08:37 AM on 02/24/2012
Did you miss these?
"Sex? Benign flattery? Attraction?" "Catcalls, sexist comments" "Even when women perceive catcalls as flattering" "And, yes, I know that when women are complimented on the street, in peaceful, flattering ways; it's nice to feel attractive."

And especiall this
" I, for one, would give up every flattering and benign comment and "cat" call that has been sent my way to eliminate even one of the hatefully crass and jarringly violent ones."
I was agreeing with her - that is basically the only way.
05:26 AM on 02/25/2012
JF12, you are just blaming the victims.
02:20 AM on 02/23/2012
this is such a relevant and tangible issues for women and for the LGBTQ commmunity. as a woman, myself, i have been the recipient of street harassment, from insults to backhanded compliements to outright stalking. i shudder at the more extreme things that some other women have told me about--i haven't been groped yet, but im not looking forward to the day i am. and god, i shouldn't have to think in term of 'when' and not 'if' just because im a woman! nobody should--but its my reality.

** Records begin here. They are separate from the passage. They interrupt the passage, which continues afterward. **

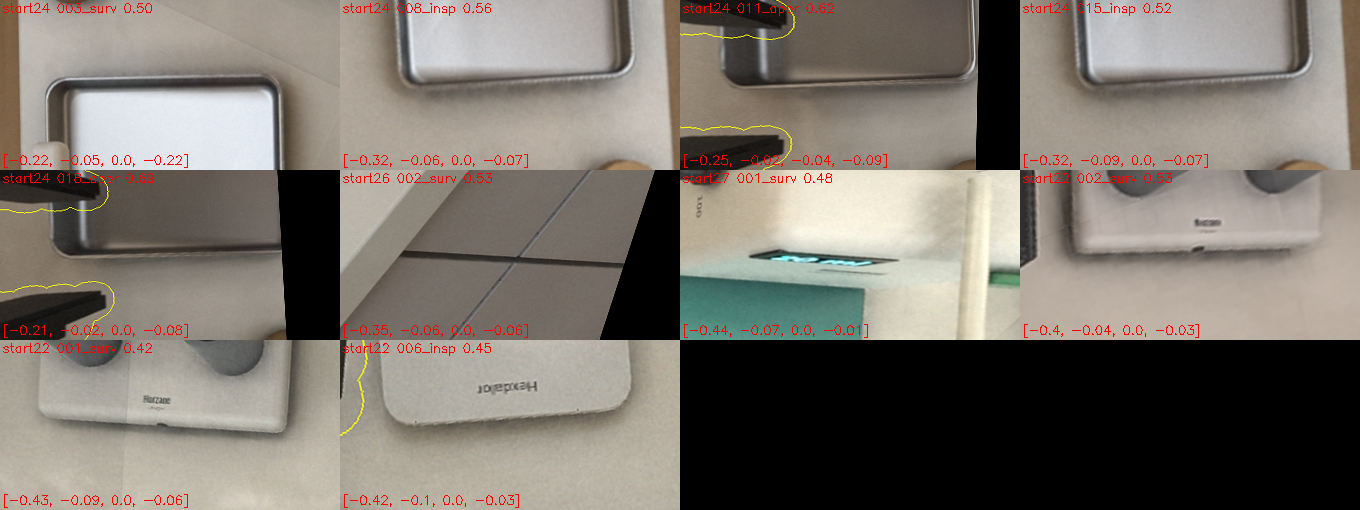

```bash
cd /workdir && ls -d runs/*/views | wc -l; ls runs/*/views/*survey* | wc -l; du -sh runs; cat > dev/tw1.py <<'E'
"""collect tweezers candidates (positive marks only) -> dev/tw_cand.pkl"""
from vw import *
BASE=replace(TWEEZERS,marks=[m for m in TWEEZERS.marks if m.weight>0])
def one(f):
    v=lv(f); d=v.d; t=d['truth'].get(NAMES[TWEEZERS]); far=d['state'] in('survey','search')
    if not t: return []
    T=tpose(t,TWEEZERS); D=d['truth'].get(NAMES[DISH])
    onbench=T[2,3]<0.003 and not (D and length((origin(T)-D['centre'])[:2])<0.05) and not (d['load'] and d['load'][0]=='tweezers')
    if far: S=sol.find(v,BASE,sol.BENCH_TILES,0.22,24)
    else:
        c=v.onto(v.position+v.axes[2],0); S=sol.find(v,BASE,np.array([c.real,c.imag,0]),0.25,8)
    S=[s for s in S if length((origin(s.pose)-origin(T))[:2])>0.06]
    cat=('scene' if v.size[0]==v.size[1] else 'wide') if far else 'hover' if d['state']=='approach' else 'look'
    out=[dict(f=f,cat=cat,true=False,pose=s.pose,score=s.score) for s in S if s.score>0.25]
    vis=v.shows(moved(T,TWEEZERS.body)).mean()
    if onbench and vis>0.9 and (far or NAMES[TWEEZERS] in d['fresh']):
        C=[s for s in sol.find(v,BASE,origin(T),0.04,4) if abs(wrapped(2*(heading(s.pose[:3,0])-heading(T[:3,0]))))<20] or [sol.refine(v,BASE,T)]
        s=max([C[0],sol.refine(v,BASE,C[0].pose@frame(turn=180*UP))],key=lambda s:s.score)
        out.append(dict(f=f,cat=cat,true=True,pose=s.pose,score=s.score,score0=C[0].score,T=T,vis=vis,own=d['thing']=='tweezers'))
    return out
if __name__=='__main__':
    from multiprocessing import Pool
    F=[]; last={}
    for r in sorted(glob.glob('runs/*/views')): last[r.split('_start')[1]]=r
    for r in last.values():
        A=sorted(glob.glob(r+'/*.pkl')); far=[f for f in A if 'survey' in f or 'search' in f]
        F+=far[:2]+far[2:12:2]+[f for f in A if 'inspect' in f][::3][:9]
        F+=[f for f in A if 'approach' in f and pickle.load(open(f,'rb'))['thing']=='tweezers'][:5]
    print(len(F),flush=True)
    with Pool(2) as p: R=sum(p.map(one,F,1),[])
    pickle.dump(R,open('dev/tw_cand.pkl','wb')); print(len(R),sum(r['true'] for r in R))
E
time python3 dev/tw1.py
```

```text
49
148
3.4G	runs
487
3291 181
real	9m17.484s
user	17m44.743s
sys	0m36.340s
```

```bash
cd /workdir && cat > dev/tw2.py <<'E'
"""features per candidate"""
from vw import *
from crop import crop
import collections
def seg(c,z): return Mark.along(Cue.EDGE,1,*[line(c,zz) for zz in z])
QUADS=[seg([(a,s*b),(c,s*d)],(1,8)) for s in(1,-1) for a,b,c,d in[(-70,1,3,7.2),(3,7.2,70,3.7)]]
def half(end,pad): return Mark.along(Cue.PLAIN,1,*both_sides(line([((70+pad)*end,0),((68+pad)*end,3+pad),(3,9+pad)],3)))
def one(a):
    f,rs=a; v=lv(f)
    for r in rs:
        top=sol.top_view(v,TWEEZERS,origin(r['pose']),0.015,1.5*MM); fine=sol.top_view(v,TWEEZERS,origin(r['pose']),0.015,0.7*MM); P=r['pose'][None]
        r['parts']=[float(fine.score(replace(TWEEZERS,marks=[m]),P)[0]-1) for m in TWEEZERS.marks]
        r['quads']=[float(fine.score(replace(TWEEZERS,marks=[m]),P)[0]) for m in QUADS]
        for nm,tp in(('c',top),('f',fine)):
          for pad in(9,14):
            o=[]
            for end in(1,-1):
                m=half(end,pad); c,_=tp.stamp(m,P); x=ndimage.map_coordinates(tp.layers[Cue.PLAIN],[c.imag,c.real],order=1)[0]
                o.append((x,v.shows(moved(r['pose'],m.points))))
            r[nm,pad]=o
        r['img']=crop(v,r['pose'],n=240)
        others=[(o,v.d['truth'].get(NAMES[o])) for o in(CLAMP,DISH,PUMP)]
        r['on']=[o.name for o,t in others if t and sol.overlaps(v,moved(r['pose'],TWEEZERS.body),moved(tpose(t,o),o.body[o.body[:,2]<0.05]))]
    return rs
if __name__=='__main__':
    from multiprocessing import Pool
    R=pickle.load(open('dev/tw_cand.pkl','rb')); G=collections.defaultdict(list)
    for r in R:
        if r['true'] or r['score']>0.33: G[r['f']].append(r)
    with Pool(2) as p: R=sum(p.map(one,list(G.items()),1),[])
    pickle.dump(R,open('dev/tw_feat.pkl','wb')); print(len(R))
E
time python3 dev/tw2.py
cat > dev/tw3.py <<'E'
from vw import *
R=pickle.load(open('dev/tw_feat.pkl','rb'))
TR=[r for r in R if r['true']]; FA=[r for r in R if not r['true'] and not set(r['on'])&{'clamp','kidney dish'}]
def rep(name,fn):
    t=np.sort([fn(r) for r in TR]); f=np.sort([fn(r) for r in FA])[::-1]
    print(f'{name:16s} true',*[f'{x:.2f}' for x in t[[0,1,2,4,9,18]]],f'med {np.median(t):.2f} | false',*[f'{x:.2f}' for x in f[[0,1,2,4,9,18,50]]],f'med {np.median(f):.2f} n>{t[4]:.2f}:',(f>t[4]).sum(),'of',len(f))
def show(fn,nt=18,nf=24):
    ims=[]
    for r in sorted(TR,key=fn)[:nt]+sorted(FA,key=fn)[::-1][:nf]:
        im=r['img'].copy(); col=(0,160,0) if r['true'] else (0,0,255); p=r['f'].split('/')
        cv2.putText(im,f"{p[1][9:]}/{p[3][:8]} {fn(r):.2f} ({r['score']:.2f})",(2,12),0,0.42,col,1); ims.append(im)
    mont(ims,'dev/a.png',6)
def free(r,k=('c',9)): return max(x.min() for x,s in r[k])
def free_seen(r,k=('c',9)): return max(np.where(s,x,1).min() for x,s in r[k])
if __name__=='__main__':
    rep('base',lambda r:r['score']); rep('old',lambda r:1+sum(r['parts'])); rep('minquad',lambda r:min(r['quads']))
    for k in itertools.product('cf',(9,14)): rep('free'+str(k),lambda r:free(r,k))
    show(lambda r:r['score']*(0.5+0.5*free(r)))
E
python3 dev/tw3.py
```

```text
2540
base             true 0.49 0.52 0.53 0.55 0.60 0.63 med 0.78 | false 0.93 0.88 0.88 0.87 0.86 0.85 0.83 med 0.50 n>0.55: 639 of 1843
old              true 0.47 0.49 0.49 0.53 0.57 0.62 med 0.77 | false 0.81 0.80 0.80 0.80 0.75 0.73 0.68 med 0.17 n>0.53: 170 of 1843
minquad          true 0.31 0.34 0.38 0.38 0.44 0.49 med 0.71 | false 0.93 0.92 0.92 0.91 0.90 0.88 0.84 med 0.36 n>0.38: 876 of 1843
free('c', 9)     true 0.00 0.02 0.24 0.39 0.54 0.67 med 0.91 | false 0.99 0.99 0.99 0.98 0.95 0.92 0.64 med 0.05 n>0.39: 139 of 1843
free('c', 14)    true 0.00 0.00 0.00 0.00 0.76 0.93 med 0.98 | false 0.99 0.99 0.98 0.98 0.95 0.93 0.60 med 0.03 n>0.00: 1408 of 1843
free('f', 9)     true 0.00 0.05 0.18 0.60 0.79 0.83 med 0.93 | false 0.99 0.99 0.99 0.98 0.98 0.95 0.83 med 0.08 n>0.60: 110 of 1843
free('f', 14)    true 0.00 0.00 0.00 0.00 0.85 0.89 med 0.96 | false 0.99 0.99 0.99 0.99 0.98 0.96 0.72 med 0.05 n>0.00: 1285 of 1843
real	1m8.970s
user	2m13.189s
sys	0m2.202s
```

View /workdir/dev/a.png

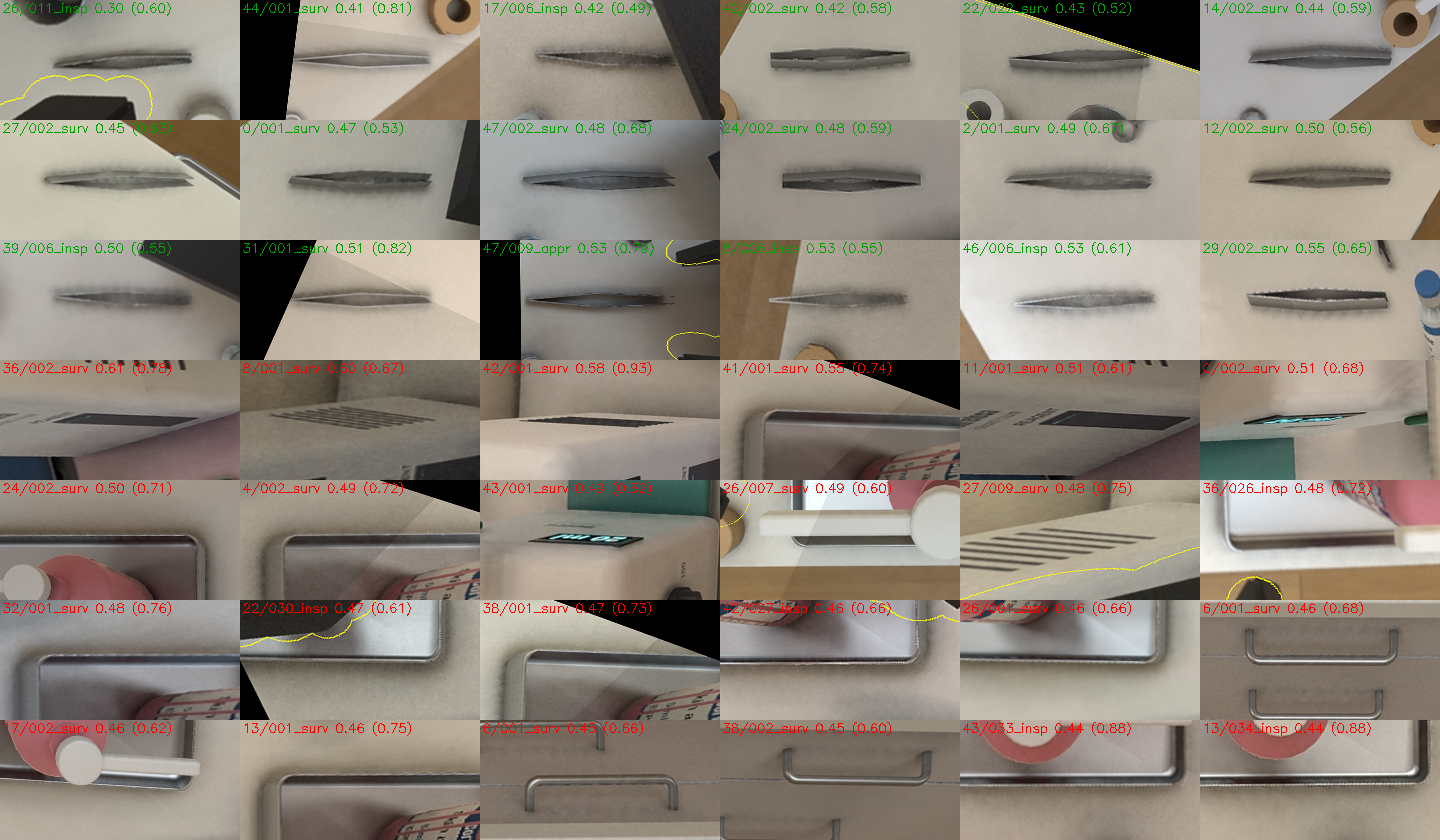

don't dismiss my experiences just because you've never had the 'pleasure' of experiencing the same. don't tell me im making a big deal out of nothing; every day i go out, every man i meet young or old, ugly or handsome, tall or short, think or fat--every man is a potential rapist or stalker. some of you [men] might say its unfair to think of men like that but as a man, have YOU ever had to fear women, in case they decided to sexually harass YOU or hurt YOU physically? the most--aside from actual female serial killers (so rare as to be extinct)--a man can expect as a negative consequence from women is being stalked or hurt emotionally.